Dit is een goede beveiliging, want twee grote priemgetallen zijn vrij makkelijk te vermenigvuldigen, maar om een groot getal te ontbinden in priemgetallen is heel moeilijk. Daarvoor voldoen op dit moment de beste computers niet eens. De boodschap is dus volstrekt veilig zolang de twee priemgetallen maar groot genoeg gekozen worden.


1 Euclides, ook Euclides van Alexandrië genoemd, was een wiskundige, die rond het jaar 300 v.Chr. werkzaam was in de bibliotheek van Alexandrië.
Euclides wordt vaak de “vader van de meetkunde” genoemd. Hij leefde tijdens het bewind van Ptolemaeus de Eerste (323-283 v.Chr.) in Alexandrië.
Zijn Elementen is het meest succesvolle handboek en een van de invloedrijkste werken in de geschiedenis van de wiskunde. Het deed vanaf het tijdstip van publicatie tot in de late 19e of vroege 20e eeuw dienst als het belangrijkste leerboek voor het onderwijs in de wiskunde, vooral in de meetkunde. In dit werk worden de beginselen van wat nu de euclidische meetkunde wordt genoemd gededuceerd uit een kleine verzameling van axioma’s. Euclides schreef ook werken over perspectief, kegelsneden, bolmeetkunde en  getaltheorie.
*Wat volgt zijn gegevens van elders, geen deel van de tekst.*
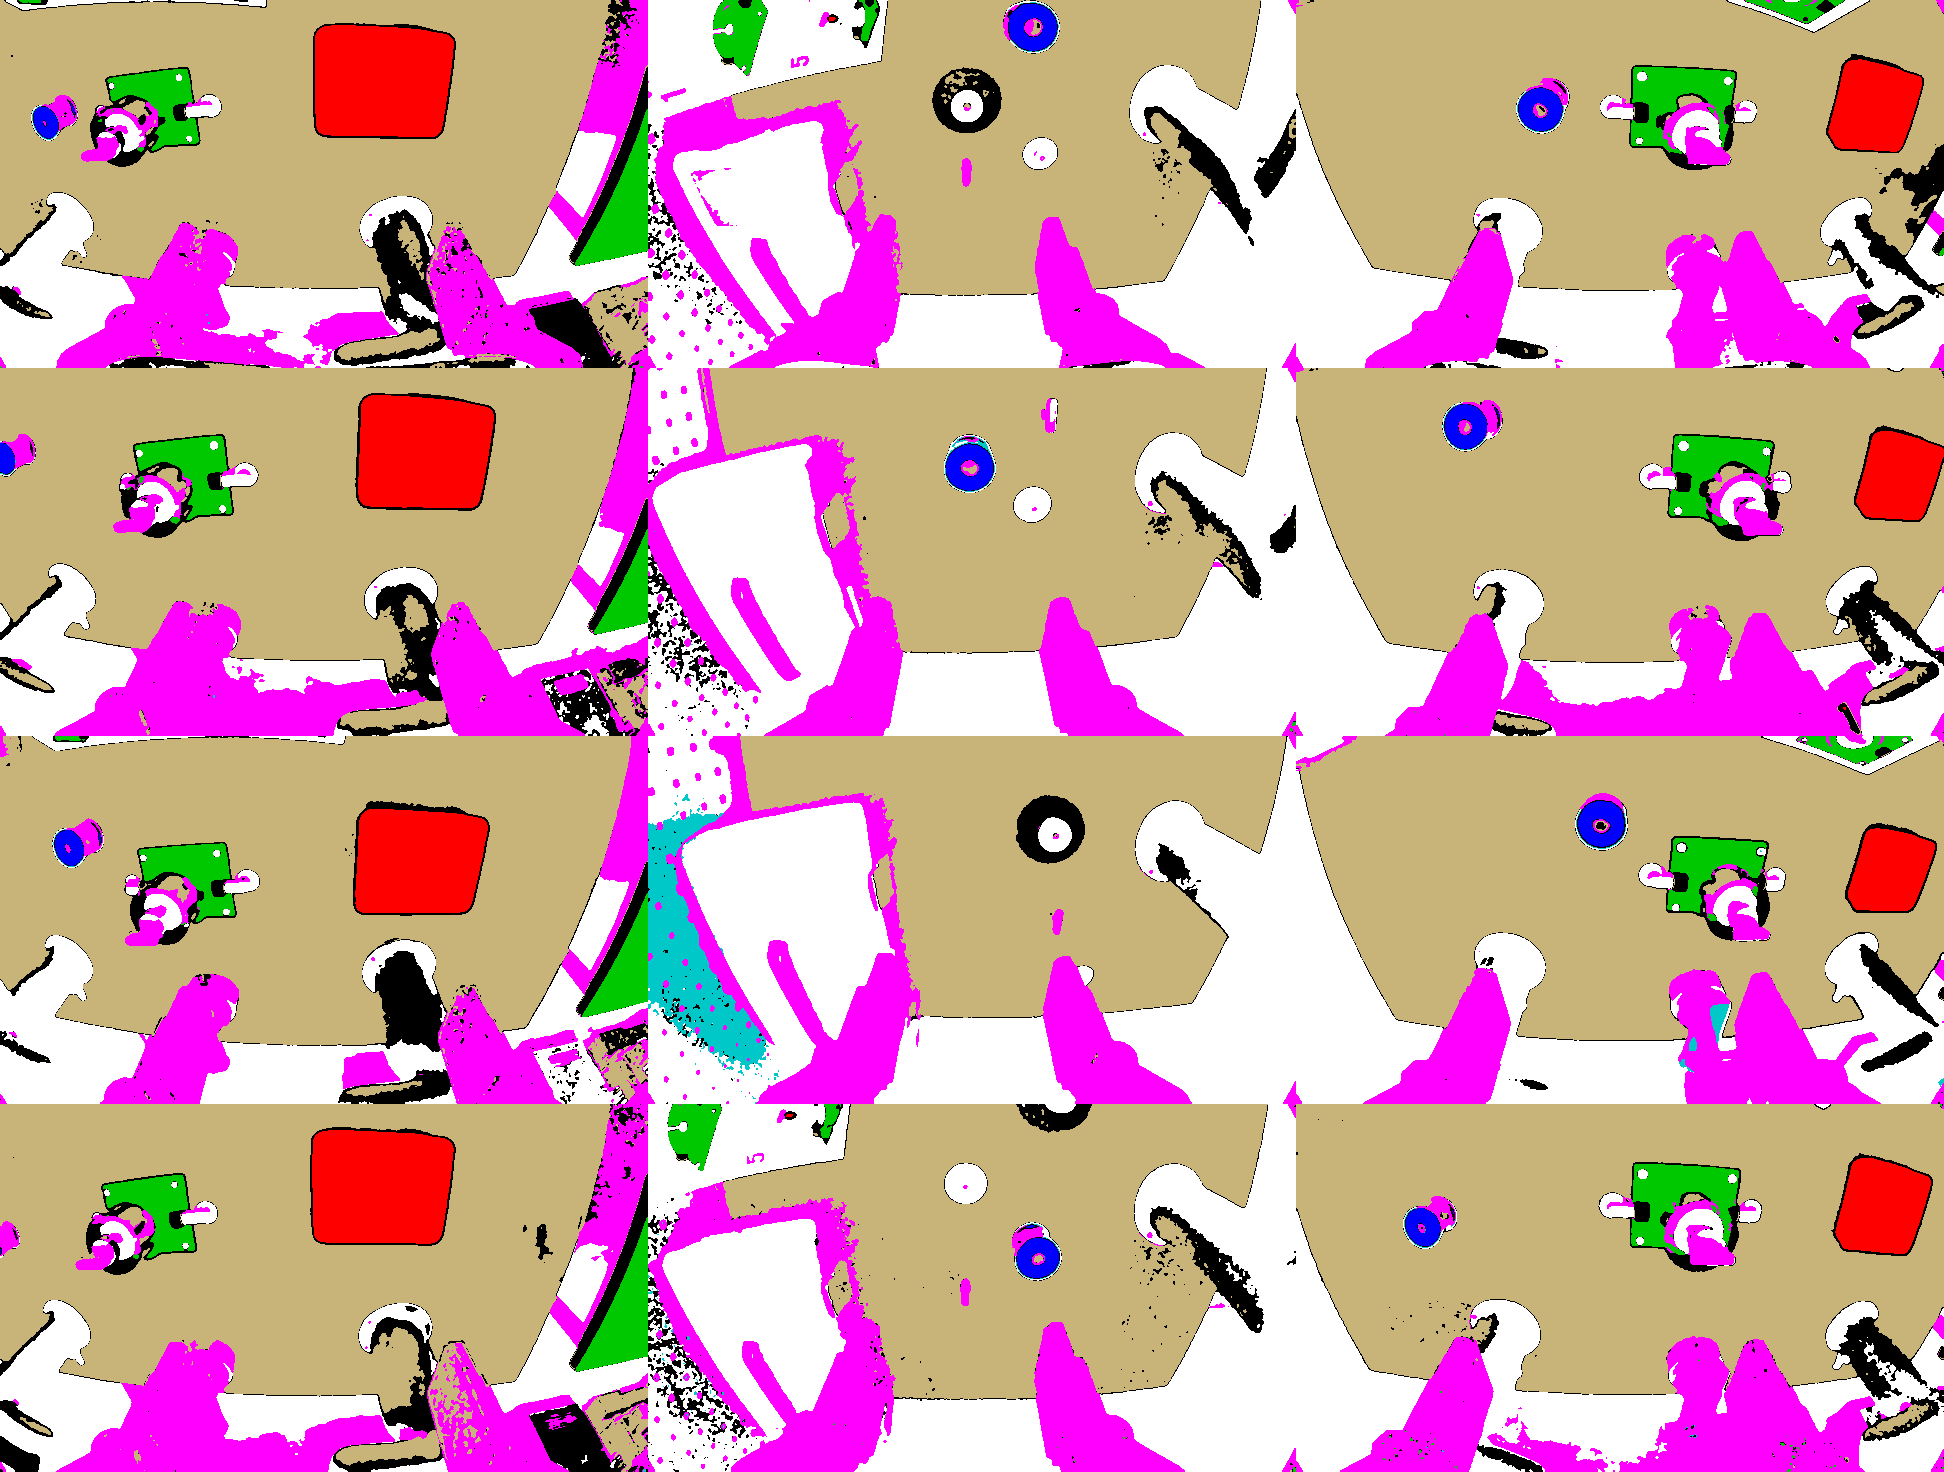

Er is weinig bekend over het leven van Euclides, aangezien er in de overgebleven antieke werken slechts een handvol verwijzingen naar hem bestaan. In feite dateren de belangrijkste verwijzingen naar Euclides, van Proclus en Pappos van Alexandrië, van eeuwen later. Proclus schreef in zijn commentaar op de Elementen, dat was in de 5e eeuw, maar kort iets over Euclides. Volgens hem was Euclides de schrijver van de Elementen, en werd hij genoemd door Archimedes.
Toen Ptolemaeus I Euclides vroeg of er geen kortere weg naar de meetkunde bestond dan de Elementen, antwoordde Euclides volgens Proclus dat “er geen koninklijke weg tot de meetkunde bestaat“.
In de enige andere belangrijke verwijzing naar Euclides vermeldt Pappos van Alexandrië in de vierde eeuw kort dat Apollonius van Perga “lange tijd doorbracht met de leerlingen van Euclides in Alexandrië, en dat hij zich daar zijn natuurwetenschappelijke manier van denken eigen maakte.” 
Het is volgens velen mogelijk dat Euclides in het oude Athene aan de Akademeia van Plato heeft gestudeerd.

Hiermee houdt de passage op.